4.      Decant excess water after autoclaving so that there is approx. 1/3 water with 2/3 sephadex.

5.      Transfer well shaken slurry to the top of each of the columns.

Note:  Make sure the slurry is thoroughly mixed and uniform before adding it to a column. If this is not done, the sephadex “pillars” may not be uniform and the results from the sample clean-up may not be good.

6.      Spin down the G-75 column at 2000xg for 1 minute to remove the water (if using a standard microfuge with variable speeds a setting of 5 out of 14 works well).

-         Spin the 96-well plates at 750xg for approximately 2 minutes.

Note: The columns should be spun in a tube that it will collect the water from the hydrated sephadex. A waste tray should also be used for the 96-well tray.

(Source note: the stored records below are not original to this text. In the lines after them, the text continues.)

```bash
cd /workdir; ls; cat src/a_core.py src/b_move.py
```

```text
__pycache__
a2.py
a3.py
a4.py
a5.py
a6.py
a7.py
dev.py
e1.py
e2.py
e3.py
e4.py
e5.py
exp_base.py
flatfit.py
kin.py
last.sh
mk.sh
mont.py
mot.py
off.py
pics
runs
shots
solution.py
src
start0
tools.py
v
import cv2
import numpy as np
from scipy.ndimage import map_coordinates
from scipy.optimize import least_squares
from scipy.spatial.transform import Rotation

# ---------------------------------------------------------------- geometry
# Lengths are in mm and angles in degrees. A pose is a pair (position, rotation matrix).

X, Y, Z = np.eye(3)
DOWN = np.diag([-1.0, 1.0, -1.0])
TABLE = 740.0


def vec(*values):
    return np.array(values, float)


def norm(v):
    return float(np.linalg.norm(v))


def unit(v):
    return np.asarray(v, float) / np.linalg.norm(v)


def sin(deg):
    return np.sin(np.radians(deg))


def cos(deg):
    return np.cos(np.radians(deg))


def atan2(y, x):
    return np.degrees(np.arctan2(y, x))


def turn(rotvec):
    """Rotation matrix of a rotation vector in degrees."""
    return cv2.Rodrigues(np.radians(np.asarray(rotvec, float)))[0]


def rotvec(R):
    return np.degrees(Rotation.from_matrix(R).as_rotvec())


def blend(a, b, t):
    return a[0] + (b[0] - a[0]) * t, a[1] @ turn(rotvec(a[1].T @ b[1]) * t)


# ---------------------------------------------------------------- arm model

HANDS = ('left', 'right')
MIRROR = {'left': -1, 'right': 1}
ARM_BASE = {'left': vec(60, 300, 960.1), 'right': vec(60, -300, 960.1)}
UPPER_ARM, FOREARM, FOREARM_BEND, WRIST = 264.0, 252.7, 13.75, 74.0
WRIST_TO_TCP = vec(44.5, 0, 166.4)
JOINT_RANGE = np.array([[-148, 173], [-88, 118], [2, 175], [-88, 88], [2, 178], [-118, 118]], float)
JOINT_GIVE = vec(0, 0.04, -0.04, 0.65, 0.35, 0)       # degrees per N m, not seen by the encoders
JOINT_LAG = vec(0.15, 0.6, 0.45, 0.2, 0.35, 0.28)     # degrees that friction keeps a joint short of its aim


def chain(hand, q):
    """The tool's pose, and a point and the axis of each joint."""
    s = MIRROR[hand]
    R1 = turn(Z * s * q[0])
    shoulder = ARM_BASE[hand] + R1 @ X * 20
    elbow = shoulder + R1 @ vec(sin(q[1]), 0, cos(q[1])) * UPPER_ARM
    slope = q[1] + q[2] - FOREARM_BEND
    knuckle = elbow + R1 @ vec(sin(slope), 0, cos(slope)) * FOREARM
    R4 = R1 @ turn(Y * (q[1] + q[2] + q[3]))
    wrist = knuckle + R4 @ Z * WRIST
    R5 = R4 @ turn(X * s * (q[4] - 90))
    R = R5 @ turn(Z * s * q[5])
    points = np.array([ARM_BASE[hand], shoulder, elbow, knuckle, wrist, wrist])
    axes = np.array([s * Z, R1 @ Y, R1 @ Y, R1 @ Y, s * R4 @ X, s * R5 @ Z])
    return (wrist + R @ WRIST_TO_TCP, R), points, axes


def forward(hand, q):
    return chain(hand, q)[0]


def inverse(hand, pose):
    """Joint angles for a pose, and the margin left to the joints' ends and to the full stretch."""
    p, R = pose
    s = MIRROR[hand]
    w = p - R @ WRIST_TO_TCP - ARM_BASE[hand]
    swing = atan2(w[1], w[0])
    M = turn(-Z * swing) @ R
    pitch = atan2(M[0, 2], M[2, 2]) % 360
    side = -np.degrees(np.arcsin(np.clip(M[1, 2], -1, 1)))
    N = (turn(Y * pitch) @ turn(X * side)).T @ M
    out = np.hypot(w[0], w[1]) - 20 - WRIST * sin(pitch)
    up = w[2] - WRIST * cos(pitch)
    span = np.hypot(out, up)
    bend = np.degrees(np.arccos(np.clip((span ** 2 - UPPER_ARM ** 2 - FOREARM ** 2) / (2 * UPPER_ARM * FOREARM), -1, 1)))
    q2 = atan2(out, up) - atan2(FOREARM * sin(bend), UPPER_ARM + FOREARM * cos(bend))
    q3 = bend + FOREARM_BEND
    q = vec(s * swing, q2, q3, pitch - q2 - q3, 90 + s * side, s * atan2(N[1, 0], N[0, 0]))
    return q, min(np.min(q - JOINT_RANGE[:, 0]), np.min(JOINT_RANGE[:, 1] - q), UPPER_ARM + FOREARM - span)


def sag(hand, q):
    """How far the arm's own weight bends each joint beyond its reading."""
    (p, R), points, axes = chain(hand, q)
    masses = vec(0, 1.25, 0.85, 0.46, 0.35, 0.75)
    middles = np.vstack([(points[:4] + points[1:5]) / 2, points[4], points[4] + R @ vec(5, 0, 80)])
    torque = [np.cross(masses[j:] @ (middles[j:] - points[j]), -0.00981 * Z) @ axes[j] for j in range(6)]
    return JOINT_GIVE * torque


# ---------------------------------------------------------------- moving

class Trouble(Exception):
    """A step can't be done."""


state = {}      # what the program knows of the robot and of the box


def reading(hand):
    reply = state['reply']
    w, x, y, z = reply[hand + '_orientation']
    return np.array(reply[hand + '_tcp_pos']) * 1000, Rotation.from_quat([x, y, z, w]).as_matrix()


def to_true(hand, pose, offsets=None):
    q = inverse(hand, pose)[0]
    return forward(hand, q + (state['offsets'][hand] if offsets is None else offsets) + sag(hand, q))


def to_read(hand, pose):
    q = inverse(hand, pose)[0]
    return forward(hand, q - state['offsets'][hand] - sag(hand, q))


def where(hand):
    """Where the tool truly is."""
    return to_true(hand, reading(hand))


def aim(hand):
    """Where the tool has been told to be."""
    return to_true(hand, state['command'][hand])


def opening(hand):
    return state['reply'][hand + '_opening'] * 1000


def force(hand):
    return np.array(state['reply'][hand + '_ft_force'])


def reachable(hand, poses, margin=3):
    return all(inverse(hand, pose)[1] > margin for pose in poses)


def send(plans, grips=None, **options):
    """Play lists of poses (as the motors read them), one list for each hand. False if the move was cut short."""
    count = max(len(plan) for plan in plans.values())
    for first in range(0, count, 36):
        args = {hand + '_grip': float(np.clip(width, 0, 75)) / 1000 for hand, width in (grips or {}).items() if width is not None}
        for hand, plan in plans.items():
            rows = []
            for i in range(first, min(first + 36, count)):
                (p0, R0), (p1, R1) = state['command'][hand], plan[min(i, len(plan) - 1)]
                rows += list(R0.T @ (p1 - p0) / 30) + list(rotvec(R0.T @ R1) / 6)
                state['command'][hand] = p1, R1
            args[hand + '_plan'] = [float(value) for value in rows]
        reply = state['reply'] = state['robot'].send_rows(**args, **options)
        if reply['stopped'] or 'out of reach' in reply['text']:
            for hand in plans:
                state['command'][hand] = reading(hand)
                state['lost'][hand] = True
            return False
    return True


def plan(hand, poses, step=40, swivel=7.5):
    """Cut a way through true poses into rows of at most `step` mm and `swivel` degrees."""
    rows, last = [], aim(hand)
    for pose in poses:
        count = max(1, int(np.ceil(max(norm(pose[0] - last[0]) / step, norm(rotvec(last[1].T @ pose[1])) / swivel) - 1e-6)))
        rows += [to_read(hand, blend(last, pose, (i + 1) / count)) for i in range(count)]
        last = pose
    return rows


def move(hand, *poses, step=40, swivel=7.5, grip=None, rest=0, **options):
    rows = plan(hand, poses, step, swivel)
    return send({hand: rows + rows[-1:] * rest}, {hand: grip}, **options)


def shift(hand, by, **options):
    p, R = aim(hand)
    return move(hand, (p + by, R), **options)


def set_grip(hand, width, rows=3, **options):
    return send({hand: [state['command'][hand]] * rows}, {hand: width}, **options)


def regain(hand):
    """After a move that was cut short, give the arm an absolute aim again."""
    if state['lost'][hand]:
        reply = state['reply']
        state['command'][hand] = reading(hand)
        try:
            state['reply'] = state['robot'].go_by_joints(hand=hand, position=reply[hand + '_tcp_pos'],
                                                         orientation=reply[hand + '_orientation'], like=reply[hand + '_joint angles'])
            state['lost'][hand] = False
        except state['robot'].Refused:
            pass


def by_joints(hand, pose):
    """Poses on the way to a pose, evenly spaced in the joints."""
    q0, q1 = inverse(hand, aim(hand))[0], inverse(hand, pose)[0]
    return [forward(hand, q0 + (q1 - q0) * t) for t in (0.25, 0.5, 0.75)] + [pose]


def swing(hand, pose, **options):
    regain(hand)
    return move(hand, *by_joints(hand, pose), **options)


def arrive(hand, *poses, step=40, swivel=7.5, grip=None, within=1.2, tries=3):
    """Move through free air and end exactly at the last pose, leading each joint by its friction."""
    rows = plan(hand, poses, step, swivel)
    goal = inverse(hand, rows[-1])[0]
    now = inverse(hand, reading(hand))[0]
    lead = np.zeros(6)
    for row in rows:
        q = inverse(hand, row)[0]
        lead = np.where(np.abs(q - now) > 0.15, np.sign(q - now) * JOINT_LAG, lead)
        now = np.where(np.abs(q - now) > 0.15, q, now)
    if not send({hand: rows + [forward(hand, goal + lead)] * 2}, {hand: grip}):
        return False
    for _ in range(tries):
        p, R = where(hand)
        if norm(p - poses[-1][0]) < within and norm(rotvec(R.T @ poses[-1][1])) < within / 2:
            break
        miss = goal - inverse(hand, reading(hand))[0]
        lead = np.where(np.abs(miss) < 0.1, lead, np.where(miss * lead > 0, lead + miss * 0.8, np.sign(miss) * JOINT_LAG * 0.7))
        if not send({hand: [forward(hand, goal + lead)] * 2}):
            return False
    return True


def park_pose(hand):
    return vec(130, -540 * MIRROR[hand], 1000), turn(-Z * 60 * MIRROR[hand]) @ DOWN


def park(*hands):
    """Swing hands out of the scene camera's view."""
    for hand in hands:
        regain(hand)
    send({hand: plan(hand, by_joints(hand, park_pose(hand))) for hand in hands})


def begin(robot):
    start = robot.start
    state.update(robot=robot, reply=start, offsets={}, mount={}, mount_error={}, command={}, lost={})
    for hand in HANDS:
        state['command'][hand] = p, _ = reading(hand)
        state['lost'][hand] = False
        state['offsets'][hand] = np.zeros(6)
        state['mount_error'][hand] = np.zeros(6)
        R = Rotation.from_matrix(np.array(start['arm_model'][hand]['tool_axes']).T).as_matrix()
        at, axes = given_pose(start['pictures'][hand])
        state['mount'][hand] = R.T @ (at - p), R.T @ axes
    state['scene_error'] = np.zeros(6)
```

7.      Transfer the columns to either the sample collection tray (96-well) or a 1.5-ml labeled microfuge collection tubes.

8.      Add the sample to the middle of the sephadex bed.

9.      Spin the sample again at the same speed and time as in step 6.

9.  Dry down the sample.

10. The remaining resin can be tapped out and the column re-used indefinitely.  Further rinsing is not necessary.  For the 96 well columns, it may be necessary to spray out some of the chambers to remove all the used matrix.   

 

We have used the old Pharmacia AutoSeq G-50 columns as our columns—as far as we can tell they can be re-used indefinitely.  Some manufacturers like BioRad  and USA Scientific (Cat # 1415-0600 for USA Scientific) do make empty columns that can theoretically be used for this application.  However, anecdotal evidence suggests it would be worth checking these out in advance since we have had reports of matrix getting through the frits.